Total revenue for the third quarter of 2018 reached approximately RMB 444 million, 7% exceeding our previous guidance. Also through our continuous efforts of improving operational efficiencies, we successfully narrowed down our adjusted net loss margin to minus 4.5% in this quarter from minus 5.8% in the last quarter.

Our technology-based diversified platform model enabled us to navigate through the challenging macro environment. Although lending activities [slide] down in July and August due to the liquidity and credit tightening across the retail financial services sector, our credit card recommendation service continued to grow 197% year-over-year and achieved RMB 184 million of recommendation revenue.

Combining the credit card business from both recommendation services and advertising, we recorded a credit card volume of approximately 2 million in the third quarter of 2018, representing a year-over-year increase of approximately 82%. The revenue growth is also driven by the increase of average fee per credit card, which is RMB 103.6 in the third quarter of 2018, representing a 48% increase year-over-year.

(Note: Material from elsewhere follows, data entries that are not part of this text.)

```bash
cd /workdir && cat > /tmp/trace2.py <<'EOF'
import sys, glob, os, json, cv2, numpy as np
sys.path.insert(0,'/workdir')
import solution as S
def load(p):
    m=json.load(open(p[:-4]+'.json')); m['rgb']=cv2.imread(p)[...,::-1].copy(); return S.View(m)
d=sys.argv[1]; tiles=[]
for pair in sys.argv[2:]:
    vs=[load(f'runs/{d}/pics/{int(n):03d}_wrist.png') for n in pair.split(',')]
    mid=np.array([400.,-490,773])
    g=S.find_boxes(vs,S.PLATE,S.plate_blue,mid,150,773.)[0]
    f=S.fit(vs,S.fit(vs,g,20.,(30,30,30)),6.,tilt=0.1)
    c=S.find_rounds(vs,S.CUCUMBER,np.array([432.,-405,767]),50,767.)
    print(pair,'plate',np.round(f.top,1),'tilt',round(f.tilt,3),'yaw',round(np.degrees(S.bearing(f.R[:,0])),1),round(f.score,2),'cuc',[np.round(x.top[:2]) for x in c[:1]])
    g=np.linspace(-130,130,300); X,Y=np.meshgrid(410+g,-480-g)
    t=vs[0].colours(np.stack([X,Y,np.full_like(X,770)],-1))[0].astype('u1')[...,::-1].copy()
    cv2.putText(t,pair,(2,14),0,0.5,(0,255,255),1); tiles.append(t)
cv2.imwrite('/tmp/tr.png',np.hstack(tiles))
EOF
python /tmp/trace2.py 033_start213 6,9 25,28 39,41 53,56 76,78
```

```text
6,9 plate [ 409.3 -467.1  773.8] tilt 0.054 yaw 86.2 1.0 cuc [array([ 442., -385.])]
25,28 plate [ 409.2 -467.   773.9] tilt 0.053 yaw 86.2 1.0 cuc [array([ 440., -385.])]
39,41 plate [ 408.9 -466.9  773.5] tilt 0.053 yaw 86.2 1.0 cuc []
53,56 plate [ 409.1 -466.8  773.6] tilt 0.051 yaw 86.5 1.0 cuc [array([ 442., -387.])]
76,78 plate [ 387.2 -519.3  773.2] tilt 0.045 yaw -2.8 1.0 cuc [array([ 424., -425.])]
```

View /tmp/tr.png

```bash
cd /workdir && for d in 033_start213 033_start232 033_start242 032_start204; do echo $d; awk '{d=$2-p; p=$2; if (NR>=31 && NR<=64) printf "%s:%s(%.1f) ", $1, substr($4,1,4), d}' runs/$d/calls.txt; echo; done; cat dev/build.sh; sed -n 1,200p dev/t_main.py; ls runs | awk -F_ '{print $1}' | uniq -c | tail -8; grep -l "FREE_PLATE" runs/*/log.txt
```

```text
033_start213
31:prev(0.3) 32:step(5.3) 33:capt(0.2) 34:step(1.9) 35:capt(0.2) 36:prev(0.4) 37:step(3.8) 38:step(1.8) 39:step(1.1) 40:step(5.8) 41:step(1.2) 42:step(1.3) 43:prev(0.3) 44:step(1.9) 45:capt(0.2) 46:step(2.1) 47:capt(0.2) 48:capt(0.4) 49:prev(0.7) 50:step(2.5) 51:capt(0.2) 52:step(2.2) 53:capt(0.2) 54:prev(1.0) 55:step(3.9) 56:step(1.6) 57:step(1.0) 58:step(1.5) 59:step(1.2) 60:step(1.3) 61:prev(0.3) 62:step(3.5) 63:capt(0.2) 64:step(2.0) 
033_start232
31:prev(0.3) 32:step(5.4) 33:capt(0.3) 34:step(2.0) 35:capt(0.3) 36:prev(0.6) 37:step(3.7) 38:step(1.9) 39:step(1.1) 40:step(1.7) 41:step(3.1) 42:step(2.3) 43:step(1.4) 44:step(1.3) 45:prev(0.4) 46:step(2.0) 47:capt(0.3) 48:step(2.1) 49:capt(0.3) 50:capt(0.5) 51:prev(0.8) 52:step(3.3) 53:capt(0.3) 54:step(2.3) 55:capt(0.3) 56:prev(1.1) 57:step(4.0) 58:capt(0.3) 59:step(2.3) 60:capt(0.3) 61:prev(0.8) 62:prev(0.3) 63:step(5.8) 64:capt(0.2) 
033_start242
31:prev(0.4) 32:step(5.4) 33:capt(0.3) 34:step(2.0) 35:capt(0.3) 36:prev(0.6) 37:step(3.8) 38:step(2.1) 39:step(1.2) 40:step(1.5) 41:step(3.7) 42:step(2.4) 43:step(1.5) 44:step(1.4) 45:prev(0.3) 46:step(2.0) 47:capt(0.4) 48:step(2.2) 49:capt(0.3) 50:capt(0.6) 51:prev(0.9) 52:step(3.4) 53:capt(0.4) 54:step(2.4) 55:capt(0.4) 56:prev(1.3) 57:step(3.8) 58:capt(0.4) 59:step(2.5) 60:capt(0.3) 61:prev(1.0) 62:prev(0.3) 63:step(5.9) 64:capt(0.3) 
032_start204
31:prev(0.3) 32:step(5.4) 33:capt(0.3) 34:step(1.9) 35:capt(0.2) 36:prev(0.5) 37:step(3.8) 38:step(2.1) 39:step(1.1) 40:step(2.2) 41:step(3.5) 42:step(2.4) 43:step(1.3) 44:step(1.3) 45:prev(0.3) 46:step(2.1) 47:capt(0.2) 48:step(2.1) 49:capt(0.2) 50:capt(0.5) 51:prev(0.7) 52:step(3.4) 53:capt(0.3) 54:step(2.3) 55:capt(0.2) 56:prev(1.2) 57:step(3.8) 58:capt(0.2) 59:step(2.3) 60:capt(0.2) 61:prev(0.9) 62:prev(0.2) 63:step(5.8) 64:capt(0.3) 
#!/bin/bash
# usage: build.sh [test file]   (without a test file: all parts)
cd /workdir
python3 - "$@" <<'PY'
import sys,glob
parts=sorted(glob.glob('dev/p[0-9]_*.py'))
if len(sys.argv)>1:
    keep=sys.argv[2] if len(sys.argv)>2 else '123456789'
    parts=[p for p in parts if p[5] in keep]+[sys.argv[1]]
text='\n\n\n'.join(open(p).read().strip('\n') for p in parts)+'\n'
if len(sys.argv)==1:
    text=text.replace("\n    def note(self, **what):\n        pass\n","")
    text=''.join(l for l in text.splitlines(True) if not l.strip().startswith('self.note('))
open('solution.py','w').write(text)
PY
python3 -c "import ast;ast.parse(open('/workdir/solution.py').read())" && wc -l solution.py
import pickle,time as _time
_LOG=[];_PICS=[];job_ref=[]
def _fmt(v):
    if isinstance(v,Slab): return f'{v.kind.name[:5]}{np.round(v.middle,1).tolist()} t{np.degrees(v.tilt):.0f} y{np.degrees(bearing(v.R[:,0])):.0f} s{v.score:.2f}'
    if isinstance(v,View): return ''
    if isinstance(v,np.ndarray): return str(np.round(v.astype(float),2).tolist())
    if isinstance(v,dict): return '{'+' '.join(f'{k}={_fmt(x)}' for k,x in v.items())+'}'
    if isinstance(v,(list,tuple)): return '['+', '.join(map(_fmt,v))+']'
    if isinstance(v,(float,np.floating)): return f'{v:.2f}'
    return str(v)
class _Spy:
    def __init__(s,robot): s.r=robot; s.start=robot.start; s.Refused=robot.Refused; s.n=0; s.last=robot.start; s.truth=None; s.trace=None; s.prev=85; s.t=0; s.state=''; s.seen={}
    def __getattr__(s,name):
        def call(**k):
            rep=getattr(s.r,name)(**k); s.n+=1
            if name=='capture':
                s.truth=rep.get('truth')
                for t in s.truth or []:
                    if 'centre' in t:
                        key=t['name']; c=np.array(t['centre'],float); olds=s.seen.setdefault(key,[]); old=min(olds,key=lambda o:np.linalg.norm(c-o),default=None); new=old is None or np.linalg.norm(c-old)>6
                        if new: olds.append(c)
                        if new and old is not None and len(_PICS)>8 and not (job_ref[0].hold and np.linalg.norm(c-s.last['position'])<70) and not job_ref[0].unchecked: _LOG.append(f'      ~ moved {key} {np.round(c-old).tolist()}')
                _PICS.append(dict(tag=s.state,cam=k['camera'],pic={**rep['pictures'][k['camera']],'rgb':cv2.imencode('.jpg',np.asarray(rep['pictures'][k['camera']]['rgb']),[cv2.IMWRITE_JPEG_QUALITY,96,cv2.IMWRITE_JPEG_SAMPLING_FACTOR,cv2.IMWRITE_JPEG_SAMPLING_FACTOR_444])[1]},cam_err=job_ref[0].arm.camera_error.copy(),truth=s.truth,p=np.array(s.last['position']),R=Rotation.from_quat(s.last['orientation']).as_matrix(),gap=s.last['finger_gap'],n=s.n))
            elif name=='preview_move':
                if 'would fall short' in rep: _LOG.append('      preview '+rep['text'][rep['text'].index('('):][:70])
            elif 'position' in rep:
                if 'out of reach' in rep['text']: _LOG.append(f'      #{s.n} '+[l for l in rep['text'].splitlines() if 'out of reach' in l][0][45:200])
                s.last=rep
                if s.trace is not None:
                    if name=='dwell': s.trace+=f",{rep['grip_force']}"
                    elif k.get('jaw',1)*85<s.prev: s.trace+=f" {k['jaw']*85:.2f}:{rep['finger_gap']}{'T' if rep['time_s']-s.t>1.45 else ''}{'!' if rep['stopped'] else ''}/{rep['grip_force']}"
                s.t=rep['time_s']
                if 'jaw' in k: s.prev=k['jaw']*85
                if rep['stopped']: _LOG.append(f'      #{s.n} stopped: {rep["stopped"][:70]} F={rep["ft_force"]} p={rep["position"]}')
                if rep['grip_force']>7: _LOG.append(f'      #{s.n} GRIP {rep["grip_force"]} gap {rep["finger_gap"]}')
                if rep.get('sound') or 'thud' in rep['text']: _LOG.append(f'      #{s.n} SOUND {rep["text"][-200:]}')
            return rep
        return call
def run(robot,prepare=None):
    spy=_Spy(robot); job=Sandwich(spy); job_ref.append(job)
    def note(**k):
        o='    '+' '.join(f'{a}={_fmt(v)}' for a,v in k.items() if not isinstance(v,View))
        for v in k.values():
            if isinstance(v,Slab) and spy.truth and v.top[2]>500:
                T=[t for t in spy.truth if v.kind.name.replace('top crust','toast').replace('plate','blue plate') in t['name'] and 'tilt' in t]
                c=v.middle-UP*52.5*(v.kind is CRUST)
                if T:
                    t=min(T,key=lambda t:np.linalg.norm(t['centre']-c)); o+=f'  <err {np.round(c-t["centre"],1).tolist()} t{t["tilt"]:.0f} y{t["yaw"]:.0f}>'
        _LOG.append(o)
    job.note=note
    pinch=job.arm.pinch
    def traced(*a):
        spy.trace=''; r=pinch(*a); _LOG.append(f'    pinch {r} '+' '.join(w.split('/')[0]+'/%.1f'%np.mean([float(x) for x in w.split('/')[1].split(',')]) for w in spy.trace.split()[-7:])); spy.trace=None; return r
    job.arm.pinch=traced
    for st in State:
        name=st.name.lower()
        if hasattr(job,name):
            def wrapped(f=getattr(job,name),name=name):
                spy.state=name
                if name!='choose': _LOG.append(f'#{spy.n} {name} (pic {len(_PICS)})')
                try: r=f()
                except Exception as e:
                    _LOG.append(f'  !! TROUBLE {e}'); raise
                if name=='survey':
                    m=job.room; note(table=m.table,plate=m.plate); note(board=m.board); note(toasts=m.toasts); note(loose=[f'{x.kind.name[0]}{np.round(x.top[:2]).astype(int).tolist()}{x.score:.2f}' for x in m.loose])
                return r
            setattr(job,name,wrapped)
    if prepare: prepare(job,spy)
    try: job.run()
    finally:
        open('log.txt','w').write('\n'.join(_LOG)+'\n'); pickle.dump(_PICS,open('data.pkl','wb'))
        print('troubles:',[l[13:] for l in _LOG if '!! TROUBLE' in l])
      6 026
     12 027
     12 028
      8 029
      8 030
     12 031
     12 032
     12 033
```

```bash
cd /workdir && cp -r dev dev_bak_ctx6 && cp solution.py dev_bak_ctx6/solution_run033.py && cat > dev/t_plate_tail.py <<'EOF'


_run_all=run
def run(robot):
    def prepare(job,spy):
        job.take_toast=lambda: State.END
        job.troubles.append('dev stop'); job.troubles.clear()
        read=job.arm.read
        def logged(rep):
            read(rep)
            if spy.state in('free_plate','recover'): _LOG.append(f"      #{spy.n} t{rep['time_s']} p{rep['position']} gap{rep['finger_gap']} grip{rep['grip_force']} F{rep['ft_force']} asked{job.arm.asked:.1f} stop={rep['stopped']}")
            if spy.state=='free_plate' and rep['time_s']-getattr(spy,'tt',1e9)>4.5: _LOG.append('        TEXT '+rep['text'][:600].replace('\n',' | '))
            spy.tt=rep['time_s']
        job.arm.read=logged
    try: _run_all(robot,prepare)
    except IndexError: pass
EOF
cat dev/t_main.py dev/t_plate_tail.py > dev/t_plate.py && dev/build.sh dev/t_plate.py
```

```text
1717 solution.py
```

Attributable to the macro downside in the third quarter, revenues from loan recommendation decreased by 49% year-over-year to RMB 193 million in the third quarter of 2018. The liquidity and credit tightening in July and August resulted in a slowdown in lending activities, and the number of loan application on our platform was negatively impacted down to 13.3% -- of 13.3 million in the third quarter of 2018. However, such tightening had limited impact on our pricing. Our average fee per loan application continued to grow, which increased to RMB 14.5 in the third quarter of 2018 from RMB 13.4 in the third quarter of 2017 and RMB 13.8 in the last quarter. As David mentioned previously, we have observed the lending activities resumed growth in September and we are confident such growth will continue into the next quarter and onwards.

During the third quarter of 2018, our revenues from credit card and loans accounted for 46% and 44% of total revenue, respectively. Also, our big data and risk management services achieved a 180% year-over-year growth, contributing approximately 7% of total revenue. The current revenue structure demonstrates the robustness of our platform model that is well positioned to capture the dynamics of retail finance market.

Responding to the changing environment, we fine-tuned our strategy to be more balanced between growth and efficiency. Some new initiatives have also contributed to our efficiency gain in the third quarter. As a result, our gross margin improved to 89% in third quarter of 2018 from 88% in the last quarter. Also sales and marketing expenses, excluding share-based compensation, as a percentage of revenues, was significantly improved to 76% in third quarter of 2018, representing approximately 7 and 9 percentage points down year-over-year and quarter-over-quarter, respectively.

At the same time, we continued our pace in respect of R&D investment, which we believe will then benefit our business in the long run. In order to further optimize our technological infrastructure, we have continued to invest heavily in talent acquisition in the big data, AI and machine learning space, driving our R&D expenses increase, in absolute amount, by 69% year-over-year as well as R&D expenses, excluding share-based compensation, as a percentage of revenue, up to 13% in the third quarter of 2018.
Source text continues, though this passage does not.